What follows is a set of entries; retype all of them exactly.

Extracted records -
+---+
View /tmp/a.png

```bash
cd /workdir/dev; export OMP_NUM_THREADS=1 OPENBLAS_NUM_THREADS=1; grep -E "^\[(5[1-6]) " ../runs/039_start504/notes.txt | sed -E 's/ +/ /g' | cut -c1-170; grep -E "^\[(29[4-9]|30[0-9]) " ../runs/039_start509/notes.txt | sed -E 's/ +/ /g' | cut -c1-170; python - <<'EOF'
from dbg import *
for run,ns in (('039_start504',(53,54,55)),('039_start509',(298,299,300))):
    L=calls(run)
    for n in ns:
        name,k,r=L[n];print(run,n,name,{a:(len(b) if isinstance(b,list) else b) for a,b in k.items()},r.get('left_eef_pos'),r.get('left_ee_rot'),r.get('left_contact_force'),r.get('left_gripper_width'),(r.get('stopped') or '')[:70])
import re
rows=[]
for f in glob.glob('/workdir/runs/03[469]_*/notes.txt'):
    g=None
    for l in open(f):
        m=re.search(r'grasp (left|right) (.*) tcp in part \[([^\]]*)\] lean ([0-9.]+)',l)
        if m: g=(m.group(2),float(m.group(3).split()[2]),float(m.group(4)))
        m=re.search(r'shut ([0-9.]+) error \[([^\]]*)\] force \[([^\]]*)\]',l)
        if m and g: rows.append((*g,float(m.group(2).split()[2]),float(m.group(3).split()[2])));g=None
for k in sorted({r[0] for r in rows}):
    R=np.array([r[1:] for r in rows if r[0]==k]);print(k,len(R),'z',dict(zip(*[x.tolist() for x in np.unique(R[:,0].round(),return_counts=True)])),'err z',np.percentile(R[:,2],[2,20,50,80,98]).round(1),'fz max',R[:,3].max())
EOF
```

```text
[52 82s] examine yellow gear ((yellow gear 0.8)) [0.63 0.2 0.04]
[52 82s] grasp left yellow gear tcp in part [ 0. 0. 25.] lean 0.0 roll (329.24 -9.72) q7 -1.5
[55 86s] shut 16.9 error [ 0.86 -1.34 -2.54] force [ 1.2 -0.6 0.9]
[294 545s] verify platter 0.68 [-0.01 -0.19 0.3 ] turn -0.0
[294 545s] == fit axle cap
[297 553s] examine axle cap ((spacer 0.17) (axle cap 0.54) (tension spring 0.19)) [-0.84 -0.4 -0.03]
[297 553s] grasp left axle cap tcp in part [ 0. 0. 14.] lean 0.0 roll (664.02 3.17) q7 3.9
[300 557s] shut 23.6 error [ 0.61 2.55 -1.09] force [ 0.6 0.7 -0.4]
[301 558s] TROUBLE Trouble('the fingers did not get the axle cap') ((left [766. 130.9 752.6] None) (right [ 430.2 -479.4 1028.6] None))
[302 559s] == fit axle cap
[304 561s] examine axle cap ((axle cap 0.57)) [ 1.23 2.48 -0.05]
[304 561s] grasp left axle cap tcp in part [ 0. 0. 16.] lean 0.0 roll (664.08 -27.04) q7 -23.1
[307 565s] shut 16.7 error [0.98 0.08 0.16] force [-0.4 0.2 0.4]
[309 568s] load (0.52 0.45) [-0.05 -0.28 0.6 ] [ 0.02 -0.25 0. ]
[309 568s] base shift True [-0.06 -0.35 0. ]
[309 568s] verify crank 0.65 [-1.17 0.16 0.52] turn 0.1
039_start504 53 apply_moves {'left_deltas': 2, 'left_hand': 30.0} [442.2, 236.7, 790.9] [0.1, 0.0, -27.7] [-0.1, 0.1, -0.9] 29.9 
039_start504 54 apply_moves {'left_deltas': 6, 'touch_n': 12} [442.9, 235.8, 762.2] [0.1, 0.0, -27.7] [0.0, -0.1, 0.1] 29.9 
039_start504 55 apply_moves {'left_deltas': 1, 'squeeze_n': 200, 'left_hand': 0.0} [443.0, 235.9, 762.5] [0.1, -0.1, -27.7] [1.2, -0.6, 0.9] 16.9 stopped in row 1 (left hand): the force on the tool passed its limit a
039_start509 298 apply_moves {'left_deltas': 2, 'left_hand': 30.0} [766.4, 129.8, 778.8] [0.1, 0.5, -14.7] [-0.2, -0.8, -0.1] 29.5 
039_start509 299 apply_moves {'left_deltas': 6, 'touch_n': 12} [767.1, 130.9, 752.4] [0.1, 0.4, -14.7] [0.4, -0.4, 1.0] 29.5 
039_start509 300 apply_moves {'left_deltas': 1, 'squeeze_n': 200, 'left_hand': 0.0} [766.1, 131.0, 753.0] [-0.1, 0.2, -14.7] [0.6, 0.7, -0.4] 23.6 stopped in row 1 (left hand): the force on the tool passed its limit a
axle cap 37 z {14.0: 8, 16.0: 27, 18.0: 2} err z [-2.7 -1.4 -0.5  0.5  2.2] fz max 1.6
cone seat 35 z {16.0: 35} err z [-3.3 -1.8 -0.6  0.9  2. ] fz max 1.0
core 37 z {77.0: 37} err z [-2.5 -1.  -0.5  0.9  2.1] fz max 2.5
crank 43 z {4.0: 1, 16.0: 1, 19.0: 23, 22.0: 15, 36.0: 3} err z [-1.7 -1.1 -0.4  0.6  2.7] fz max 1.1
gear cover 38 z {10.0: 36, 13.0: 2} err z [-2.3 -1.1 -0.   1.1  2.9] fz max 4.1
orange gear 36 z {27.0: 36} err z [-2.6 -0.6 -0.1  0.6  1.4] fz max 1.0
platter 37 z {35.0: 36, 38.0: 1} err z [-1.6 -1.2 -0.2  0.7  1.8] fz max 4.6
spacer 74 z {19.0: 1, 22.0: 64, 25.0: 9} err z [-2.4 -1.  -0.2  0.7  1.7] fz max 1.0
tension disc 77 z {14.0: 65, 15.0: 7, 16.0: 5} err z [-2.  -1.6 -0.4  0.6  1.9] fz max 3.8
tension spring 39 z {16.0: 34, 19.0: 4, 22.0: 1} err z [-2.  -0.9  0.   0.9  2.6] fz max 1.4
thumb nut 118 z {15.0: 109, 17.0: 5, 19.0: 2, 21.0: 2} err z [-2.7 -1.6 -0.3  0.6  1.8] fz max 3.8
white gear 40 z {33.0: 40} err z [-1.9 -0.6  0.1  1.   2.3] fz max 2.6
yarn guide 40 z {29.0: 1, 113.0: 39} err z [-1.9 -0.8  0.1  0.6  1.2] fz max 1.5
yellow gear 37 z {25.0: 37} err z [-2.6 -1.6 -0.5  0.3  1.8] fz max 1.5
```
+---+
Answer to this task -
View /tmp/a.png

```bash
cd /workdir/dev; export OMP_NUM_THREADS=1 OPENBLAS_NUM_THREADS=1; grep -E "^\[(5[1-6]) " ../runs/039_start504/notes.txt | sed -E 's/ +/ /g' | cut -c1-170; grep -E "^\[(29[4-9]|30[0-9]) " ../runs/039_start509/notes.txt | sed -E 's/ +/ /g' | cut -c1-170; python - <<'EOF'
from dbg import *
for run,ns in (('039_start504',(53,54,55)),('039_start509',(298,299,300))):
    L=calls(run)
    for n in ns:
        name,k,r=L[n];print(run,n,name,{a:(len(b) if isinstance(b,list) else b) for a,b in k.items()},r.get('left_eef_pos'),r.get('left_ee_rot'),r.get('left_contact_force'),r.get('left_gripper_width'),(r.get('stopped') or '')[:70])
import re
rows=[]
for f in glob.glob('/workdir/runs/03[469]_*/notes.txt'):
    g=None
    for l in open(f):
        m=re.search(r'grasp (left|right) (.*) tcp in part \[([^\]]*)\] lean ([0-9.]+)',l)
        if m: g=(m.group(2),float(m.group(3).split()[2]),float(m.group(4)))
        m=re.search(r'shut ([0-9.]+) error \[([^\]]*)\] force \[([^\]]*)\]',l)
        if m and g: rows.append((*g,float(m.group(2).split()[2]),float(m.group(3).split()[2])));g=None
for k in sorted({r[0] for r in rows}):
    R=np.array([r[1:] for r in rows if r[0]==k]);print(k,len(R),'z',dict(zip(*[x.tolist() for x in np.unique(R[:,0].round(),return_counts=True)])),'err z',np.percentile(R[:,2],[2,20,50,80,98]).round(1),'fz max',R[:,3].max())
EOF
```

```text
[52 82s] examine yellow gear ((yellow gear 0.8)) [0.63 0.2 0.04]
[52 82s] grasp left yellow gear tcp in part [ 0. 0. 25.] lean 0.0 roll (329.24 -9.72) q7 -1.5
[55 86s] shut 16.9 error [ 0.86 -1.34 -2.54] force [ 1.2 -0.6 0.9]
[294 545s] verify platter 0.68 [-0.01 -0.19 0.3 ] turn -0.0
[294 545s] == fit axle cap
[297 553s] examine axle cap ((spacer 0.17) (axle cap 0.54) (tension spring 0.19)) [-0.84 -0.4 -0.03]
[297 553s] grasp left axle cap tcp in part [ 0. 0. 14.] lean 0.0 roll (664.02 3.17) q7 3.9
[300 557s] shut 23.6 error [ 0.61 2.55 -1.09] force [ 0.6 0.7 -0.4]
[301 558s] TROUBLE Trouble('the fingers did not get the axle cap') ((left [766. 130.9 752.6] None) (right [ 430.2 -479.4 1028.6] None))
[302 559s] == fit axle cap
[304 561s] examine axle cap ((axle cap 0.57)) [ 1.23 2.48 -0.05]
[304 561s] grasp left axle cap tcp in part [ 0. 0. 16.] lean 0.0 roll (664.08 -27.04) q7 -23.1
[307 565s] shut 16.7 error [0.98 0.08 0.16] force [-0.4 0.2 0.4]
[309 568s] load (0.52 0.45) [-0.05 -0.28 0.6 ] [ 0.02 -0.25 0. ]
[309 568s] base shift True [-0.06 -0.35 0. ]
[309 568s] verify crank 0.65 [-1.17 0.16 0.52] turn 0.1
039_start504 53 apply_moves {'left_deltas': 2, 'left_hand': 30.0} [442.2, 236.7, 790.9] [0.1, 0.0, -27.7] [-0.1, 0.1, -0.9] 29.9 
039_start504 54 apply_moves {'left_deltas': 6, 'touch_n': 12} [442.9, 235.8, 762.2] [0.1, 0.0, -27.7] [0.0, -0.1, 0.1] 29.9 
039_start504 55 apply_moves {'left_deltas': 1, 'squeeze_n': 200, 'left_hand': 0.0} [443.0, 235.9, 762.5] [0.1, -0.1, -27.7] [1.2, -0.6, 0.9] 16.9 stopped in row 1 (left hand): the force on the tool passed its limit a
039_start509 298 apply_moves {'left_deltas': 2, 'left_hand': 30.0} [766.4, 129.8, 778.8] [0.1, 0.5, -14.7] [-0.2, -0.8, -0.1] 29.5 
039_start509 299 apply_moves {'left_deltas': 6, 'touch_n': 12} [767.1, 130.9, 752.4] [0.1, 0.4, -14.7] [0.4, -0.4, 1.0] 29.5 
039_start509 300 apply_moves {'left_deltas': 1, 'squeeze_n': 200, 'left_hand': 0.0} [766.1, 131.0, 753.0] [-0.1, 0.2, -14.7] [0.6, 0.7, -0.4] 23.6 stopped in row 1 (left hand): the force on the tool passed its limit a
axle cap 37 z {14.0: 8, 16.0: 27, 18.0: 2} err z [-2.7 -1.4 -0.5  0.5  2.2] fz max 1.6
cone seat 35 z {16.0: 35} err z [-3.3 -1.8 -0.6  0.9  2. ] fz max 1.0
core 37 z {77.0: 37} err z [-2.5 -1.  -0.5  0.9  2.1] fz max 2.5
crank 43 z {4.0: 1, 16.0: 1, 19.0: 23, 22.0: 15, 36.0: 3} err z [-1.7 -1.1 -0.4  0.6  2.7] fz max 1.1
gear cover 38 z {10.0: 36, 13.0: 2} err z [-2.3 -1.1 -0.   1.1  2.9] fz max 4.1
orange gear 36 z {27.0: 36} err z [-2.6 -0.6 -0.1  0.6  1.4] fz max 1.0
platter 37 z {35.0: 36, 38.0: 1} err z [-1.6 -1.2 -0.2  0.7  1.8] fz max 4.6
spacer 74 z {19.0: 1, 22.0: 64, 25.0: 9} err z [-2.4 -1.  -0.2  0.7  1.7] fz max 1.0
tension disc 77 z {14.0: 65, 15.0: 7, 16.0: 5} err z [-2.  -1.6 -0.4  0.6  1.9] fz max 3.8
tension spring 39 z {16.0: 34, 19.0: 4, 22.0: 1} err z [-2.  -0.9  0.   0.9  2.6] fz max 1.4
thumb nut 118 z {15.0: 109, 17.0: 5, 19.0: 2, 21.0: 2} err z [-2.7 -1.6 -0.3  0.6  1.8] fz max 3.8
white gear 40 z {33.0: 40} err z [-1.9 -0.6  0.1  1.   2.3] fz max 2.6
yarn guide 40 z {29.0: 1, 113.0: 39} err z [-1.9 -0.8  0.1  0.6  1.2] fz max 1.5
yellow gear 37 z {25.0: 37} err z [-2.6 -1.6 -0.5  0.3  1.8] fz max 1.5
```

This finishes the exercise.